The nation’s worse period of racial violence ensued. Of the violence Frederick Douglass wrote, “If American conscience were only half alive, if the American church and clergy were only half christianized, if American moral sensibility were not hardened by persistent infliction of outrage and crime against colored people, a scream of horror, shame and indignation would rise to Heaven … Alas!, even crime has power to reproduce itself and create conditions favorable to its own existence. It sometimes seems we are deserted by earth and Heaven–yet we must still think, speak, and work, and trust in the power of a merciful God for final deliverance.”  Since that period, African Americans have been the constant victims of extralegal killings, whether at the hands of the police or their devotees.

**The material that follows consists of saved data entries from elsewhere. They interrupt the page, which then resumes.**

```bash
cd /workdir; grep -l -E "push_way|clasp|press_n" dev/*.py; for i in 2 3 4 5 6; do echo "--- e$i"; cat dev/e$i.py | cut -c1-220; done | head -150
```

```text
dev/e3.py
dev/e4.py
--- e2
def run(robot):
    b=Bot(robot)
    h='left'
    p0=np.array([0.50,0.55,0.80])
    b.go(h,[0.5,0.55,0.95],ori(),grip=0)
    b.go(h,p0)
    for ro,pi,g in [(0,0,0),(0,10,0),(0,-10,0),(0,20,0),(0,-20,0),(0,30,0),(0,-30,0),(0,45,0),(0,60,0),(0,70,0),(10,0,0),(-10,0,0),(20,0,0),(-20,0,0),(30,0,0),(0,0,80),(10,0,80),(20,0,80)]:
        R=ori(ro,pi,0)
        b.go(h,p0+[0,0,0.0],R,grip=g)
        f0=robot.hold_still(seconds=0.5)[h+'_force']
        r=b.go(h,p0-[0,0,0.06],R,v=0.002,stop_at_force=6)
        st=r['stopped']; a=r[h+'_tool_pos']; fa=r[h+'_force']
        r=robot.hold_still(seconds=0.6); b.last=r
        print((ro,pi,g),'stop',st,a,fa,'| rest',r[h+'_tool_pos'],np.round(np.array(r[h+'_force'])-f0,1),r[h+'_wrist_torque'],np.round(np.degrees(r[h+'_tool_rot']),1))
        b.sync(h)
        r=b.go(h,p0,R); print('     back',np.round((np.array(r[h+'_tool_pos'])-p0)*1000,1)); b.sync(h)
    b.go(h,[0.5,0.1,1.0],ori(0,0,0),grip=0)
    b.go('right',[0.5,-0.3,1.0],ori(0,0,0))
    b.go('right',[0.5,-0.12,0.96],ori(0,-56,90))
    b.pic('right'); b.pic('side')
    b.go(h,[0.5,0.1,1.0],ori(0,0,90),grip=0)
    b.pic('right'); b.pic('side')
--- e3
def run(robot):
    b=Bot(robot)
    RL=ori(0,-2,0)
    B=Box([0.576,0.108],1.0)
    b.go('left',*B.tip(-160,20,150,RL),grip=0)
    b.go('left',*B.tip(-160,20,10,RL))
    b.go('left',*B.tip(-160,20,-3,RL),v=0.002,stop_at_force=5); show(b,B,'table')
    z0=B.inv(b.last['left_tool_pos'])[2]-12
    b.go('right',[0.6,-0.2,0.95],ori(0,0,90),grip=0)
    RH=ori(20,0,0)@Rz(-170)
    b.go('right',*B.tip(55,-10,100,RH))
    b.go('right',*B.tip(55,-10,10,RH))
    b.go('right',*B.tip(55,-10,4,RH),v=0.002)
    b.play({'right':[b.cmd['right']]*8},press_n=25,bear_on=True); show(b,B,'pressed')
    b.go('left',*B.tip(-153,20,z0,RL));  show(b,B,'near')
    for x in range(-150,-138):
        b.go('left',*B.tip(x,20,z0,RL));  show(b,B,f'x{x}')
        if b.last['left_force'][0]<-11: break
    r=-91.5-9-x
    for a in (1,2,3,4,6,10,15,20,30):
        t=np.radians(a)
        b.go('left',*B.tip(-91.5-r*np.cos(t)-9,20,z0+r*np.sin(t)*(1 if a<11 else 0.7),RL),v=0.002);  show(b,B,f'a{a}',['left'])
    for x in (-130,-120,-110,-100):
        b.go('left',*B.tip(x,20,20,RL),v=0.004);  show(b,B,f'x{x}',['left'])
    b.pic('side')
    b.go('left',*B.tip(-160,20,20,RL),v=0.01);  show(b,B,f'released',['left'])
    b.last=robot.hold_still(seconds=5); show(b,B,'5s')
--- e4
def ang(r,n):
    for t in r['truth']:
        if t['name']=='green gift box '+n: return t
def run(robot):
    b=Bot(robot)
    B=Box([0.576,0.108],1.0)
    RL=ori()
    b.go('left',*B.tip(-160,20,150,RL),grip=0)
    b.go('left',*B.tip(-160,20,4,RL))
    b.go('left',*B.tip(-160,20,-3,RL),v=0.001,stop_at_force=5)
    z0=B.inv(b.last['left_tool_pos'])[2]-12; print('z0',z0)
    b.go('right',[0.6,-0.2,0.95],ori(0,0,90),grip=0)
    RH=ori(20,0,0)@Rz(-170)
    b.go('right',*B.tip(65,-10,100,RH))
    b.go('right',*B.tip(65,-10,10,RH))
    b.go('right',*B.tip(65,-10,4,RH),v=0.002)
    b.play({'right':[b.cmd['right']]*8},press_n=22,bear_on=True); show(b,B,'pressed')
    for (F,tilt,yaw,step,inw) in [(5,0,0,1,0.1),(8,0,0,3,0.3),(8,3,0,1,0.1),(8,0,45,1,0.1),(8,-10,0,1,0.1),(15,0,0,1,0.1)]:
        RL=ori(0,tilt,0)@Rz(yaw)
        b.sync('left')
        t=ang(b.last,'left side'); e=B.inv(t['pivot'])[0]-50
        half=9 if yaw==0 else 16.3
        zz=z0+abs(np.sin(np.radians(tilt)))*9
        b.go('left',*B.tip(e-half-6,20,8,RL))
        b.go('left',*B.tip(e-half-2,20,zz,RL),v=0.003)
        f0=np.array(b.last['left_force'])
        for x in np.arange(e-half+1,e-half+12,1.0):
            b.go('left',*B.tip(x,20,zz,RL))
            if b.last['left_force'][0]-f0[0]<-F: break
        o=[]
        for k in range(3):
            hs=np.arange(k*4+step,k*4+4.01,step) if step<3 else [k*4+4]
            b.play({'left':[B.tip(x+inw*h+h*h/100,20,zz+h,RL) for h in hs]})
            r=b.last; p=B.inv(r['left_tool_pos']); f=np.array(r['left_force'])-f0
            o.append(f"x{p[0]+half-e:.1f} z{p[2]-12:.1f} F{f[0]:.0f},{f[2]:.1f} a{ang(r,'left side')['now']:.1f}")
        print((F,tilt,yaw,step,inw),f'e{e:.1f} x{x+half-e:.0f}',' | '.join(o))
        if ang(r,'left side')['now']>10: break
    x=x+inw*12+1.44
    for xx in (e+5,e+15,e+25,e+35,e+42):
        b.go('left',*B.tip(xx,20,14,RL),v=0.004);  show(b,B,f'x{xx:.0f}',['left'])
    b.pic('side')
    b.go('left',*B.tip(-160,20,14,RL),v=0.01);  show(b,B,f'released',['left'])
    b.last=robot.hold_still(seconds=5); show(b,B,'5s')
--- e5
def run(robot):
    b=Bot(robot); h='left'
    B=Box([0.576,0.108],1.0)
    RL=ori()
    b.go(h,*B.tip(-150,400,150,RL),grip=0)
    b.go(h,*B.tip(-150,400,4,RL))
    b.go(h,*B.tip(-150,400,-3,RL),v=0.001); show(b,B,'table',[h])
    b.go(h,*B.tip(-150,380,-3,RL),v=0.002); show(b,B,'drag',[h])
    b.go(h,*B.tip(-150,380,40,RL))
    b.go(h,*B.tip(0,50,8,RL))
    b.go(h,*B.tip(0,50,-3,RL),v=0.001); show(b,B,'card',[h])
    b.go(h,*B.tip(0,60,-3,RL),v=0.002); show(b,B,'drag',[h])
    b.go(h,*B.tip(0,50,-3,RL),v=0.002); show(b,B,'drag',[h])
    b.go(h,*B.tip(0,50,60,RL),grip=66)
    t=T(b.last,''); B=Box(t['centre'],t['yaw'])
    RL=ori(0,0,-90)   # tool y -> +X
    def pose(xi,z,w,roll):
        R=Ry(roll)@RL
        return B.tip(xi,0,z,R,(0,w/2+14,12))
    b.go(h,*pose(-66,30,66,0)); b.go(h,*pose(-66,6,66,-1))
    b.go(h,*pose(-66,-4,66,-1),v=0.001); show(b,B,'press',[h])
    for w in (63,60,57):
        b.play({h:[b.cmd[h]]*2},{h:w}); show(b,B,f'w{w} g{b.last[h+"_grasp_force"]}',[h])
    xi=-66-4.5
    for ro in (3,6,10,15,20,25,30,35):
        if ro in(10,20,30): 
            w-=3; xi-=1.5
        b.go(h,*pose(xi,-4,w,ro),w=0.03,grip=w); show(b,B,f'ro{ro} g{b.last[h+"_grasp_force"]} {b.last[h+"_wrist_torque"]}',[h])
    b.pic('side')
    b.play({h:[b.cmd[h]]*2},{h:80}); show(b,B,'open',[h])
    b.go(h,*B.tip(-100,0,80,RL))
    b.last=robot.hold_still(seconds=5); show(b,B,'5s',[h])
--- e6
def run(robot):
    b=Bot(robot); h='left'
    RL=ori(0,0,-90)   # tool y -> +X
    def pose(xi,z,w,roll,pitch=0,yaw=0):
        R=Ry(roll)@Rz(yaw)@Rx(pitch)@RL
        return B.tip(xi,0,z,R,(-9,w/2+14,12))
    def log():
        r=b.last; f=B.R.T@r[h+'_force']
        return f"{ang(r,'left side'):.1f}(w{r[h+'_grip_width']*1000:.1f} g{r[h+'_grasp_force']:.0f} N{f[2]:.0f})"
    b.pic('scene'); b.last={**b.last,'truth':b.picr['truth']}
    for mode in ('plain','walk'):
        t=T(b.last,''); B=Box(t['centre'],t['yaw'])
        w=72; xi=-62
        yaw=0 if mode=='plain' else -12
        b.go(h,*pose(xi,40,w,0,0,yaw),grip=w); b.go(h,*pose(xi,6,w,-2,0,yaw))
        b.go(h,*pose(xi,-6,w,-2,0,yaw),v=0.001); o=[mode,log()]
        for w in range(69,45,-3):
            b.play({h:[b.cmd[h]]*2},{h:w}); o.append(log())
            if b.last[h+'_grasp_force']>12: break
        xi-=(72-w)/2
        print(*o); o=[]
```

From Maceo Snipes to Emmett Till, the one constant that keeps these killings going is the assurance that the courts will acquit the accused. Therefore, we continue to get angry at the police, the lynchers, or the ugly racist when what we really need to do is reform a racist judicial system that consistently vindicates the accused if the victim is black and the defendant is white. I suspect that if police, racists, or others really feared that they would be held responsible for their actions, they would think twice about whether it was worth choking a man over a counterfeit $20 bill, shooting a 12-year-old boy over a fake gun, shooting Trayvon because he walked through a white neighborhood, murdering a 26-year-old because he jogged through your community, murdering a woman in her house playing video games with her nephew, or murdering a sleeping EMT.

So how do we reform the system?  Let me suggest a few modifications.  First, we must reform the laws to ensure that police are subject to the same use of force standards as the public. Secondly, the laws have to be changed so that police are no longer allowed to just stop people without a legally defensible reason. African Americans must become much more active on juries. Next, the Supreme Court must remember its role. The courts speak for those who are voiceless. They must maintain their objectivity and protect the unprotected. Lastly, juries have to see the victims as them. Juries have to be able to put themselves in the victim’s shoes. Whites see police officers as protectors, while African Americans see policemen as enforcers of an unjust society. Therefore, when police face juries, the juries have to see both sides.

I suspect that we would see dramatic reductions in these crimes if those who were horrified by them would mobilize.  If the politicians who are so concerned about law would spend half of that energy on justice, we could solve this problem.  But, as Frederick Douglass wrote, “But alas! even crime has power to reproduce itself and create conditions favorable to its own existence.” So, I say protest against police violence, make your speeches, say your prayers, remove your statues, change your building names, and make your resolutions. I applaud all of those who have demonstrated their outrage and participated in protest activities demanding change. Nevertheless, until and unless our courts are ready to hold those responsible who wantonly kill our brothers and sisters, we are just experiencing a recurring bad dream. Those in power know that if the law applied equally to all and if everyone had unfettered access to the franchise, it would mean a real realignment of power in this nation and challenge to their power and privilege. So, I suspect we will rearrange the furniture, change the drapes, fulminate and yet nothing meaningful will change. As a historian, I fear that after these rallies and protests end, we will go back to “American normal”—that is, back to this same bad dream.

Please America, reach into your soul and prove me wrong this time!